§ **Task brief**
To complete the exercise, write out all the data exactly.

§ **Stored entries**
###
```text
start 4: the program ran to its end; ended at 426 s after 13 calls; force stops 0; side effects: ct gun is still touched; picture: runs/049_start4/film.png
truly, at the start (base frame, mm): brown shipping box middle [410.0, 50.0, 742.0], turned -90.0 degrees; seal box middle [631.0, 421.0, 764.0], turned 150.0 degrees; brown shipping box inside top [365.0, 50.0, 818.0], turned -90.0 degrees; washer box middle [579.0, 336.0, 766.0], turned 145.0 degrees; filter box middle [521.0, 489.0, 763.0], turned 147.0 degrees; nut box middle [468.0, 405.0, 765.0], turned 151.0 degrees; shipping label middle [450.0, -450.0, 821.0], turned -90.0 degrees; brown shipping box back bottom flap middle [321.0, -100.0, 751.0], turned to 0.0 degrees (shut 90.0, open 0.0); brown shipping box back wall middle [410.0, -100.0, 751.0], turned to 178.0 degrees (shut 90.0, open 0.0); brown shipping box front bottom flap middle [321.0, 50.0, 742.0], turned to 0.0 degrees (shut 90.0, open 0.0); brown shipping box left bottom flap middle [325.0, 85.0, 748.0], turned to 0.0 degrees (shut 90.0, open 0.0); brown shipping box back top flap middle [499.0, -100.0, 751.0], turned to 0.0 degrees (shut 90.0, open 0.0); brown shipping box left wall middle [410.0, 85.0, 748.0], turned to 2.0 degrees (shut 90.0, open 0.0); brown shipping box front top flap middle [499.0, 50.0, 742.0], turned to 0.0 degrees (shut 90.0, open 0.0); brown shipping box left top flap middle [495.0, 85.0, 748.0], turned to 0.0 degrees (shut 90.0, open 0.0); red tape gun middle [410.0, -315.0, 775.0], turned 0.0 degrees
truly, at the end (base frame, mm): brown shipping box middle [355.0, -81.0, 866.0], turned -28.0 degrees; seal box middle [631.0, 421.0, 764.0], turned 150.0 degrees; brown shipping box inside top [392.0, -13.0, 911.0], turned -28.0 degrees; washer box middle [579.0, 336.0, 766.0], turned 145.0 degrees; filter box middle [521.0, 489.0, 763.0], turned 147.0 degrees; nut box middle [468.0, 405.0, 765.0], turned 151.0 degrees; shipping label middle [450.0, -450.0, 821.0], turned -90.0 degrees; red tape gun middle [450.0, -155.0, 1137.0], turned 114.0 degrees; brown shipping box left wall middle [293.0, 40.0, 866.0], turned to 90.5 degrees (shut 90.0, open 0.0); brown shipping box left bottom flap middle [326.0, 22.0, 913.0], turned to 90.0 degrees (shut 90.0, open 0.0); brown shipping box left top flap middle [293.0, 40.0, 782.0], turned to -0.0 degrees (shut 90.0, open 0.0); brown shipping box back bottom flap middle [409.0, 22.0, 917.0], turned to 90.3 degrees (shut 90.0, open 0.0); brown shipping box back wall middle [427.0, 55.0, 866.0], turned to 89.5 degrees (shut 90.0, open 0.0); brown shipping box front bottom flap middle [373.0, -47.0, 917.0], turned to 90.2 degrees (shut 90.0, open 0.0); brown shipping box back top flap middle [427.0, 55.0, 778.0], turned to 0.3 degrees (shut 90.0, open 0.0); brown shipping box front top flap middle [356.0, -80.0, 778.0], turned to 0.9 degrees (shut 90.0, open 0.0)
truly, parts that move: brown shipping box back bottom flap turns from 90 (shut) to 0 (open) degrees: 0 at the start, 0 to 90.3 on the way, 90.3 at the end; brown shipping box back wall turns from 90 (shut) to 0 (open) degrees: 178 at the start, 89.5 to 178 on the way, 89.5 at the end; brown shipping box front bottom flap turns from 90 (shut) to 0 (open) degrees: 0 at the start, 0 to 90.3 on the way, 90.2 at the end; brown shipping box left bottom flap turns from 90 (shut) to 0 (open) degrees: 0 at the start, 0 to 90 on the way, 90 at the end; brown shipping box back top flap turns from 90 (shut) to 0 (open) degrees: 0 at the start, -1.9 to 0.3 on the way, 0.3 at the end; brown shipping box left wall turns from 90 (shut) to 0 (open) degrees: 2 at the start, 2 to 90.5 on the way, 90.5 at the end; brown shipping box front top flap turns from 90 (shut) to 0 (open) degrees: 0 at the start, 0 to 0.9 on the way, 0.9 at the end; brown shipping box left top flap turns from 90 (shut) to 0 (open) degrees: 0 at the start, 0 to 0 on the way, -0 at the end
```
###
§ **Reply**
```text
start 4: the program ran to its end; ended at 426 s after 13 calls; force stops 0; side effects: ct gun is still touched; picture: runs/049_start4/film.png
truly, at the start (base frame, mm): brown shipping box middle [410.0, 50.0, 742.0], turned -90.0 degrees; seal box middle [631.0, 421.0, 764.0], turned 150.0 degrees; brown shipping box inside top [365.0, 50.0, 818.0], turned -90.0 degrees; washer box middle [579.0, 336.0, 766.0], turned 145.0 degrees; filter box middle [521.0, 489.0, 763.0], turned 147.0 degrees; nut box middle [468.0, 405.0, 765.0], turned 151.0 degrees; shipping label middle [450.0, -450.0, 821.0], turned -90.0 degrees; brown shipping box back bottom flap middle [321.0, -100.0, 751.0], turned to 0.0 degrees (shut 90.0, open 0.0); brown shipping box back wall middle [410.0, -100.0, 751.0], turned to 178.0 degrees (shut 90.0, open 0.0); brown shipping box front bottom flap middle [321.0, 50.0, 742.0], turned to 0.0 degrees (shut 90.0, open 0.0); brown shipping box left bottom flap middle [325.0, 85.0, 748.0], turned to 0.0 degrees (shut 90.0, open 0.0); brown shipping box back top flap middle [499.0, -100.0, 751.0], turned to 0.0 degrees (shut 90.0, open 0.0); brown shipping box left wall middle [410.0, 85.0, 748.0], turned to 2.0 degrees (shut 90.0, open 0.0); brown shipping box front top flap middle [499.0, 50.0, 742.0], turned to 0.0 degrees (shut 90.0, open 0.0); brown shipping box left top flap middle [495.0, 85.0, 748.0], turned to 0.0 degrees (shut 90.0, open 0.0); red tape gun middle [410.0, -315.0, 775.0], turned 0.0 degrees
truly, at the end (base frame, mm): brown shipping box middle [355.0, -81.0, 866.0], turned -28.0 degrees; seal box middle [631.0, 421.0, 764.0], turned 150.0 degrees; brown shipping box inside top [392.0, -13.0, 911.0], turned -28.0 degrees; washer box middle [579.0, 336.0, 766.0], turned 145.0 degrees; filter box middle [521.0, 489.0, 763.0], turned 147.0 degrees; nut box middle [468.0, 405.0, 765.0], turned 151.0 degrees; shipping label middle [450.0, -450.0, 821.0], turned -90.0 degrees; red tape gun middle [450.0, -155.0, 1137.0], turned 114.0 degrees; brown shipping box left wall middle [293.0, 40.0, 866.0], turned to 90.5 degrees (shut 90.0, open 0.0); brown shipping box left bottom flap middle [326.0, 22.0, 913.0], turned to 90.0 degrees (shut 90.0, open 0.0); brown shipping box left top flap middle [293.0, 40.0, 782.0], turned to -0.0 degrees (shut 90.0, open 0.0); brown shipping box back bottom flap middle [409.0, 22.0, 917.0], turned to 90.3 degrees (shut 90.0, open 0.0); brown shipping box back wall middle [427.0, 55.0, 866.0], turned to 89.5 degrees (shut 90.0, open 0.0); brown shipping box front bottom flap middle [373.0, -47.0, 917.0], turned to 90.2 degrees (shut 90.0, open 0.0); brown shipping box back top flap middle [427.0, 55.0, 778.0], turned to 0.3 degrees (shut 90.0, open 0.0); brown shipping box front top flap middle [356.0, -80.0, 778.0], turned to 0.9 degrees (shut 90.0, open 0.0)
truly, parts that move: brown shipping box back bottom flap turns from 90 (shut) to 0 (open) degrees: 0 at the start, 0 to 90.3 on the way, 90.3 at the end; brown shipping box back wall turns from 90 (shut) to 0 (open) degrees: 178 at the start, 89.5 to 178 on the way, 89.5 at the end; brown shipping box front bottom flap turns from 90 (shut) to 0 (open) degrees: 0 at the start, 0 to 90.3 on the way, 90.2 at the end; brown shipping box left bottom flap turns from 90 (shut) to 0 (open) degrees: 0 at the start, 0 to 90 on the way, 90 at the end; brown shipping box back top flap turns from 90 (shut) to 0 (open) degrees: 0 at the start, -1.9 to 0.3 on the way, 0.3 at the end; brown shipping box left wall turns from 90 (shut) to 0 (open) degrees: 2 at the start, 2 to 90.5 on the way, 90.5 at the end; brown shipping box front top flap turns from 90 (shut) to 0 (open) degrees: 0 at the start, 0 to 0.9 on the way, 0.9 at the end; brown shipping box left top flap turns from 90 (shut) to 0 (open) degrees: 0 at the start, 0 to 0 on the way, -0 at the end
```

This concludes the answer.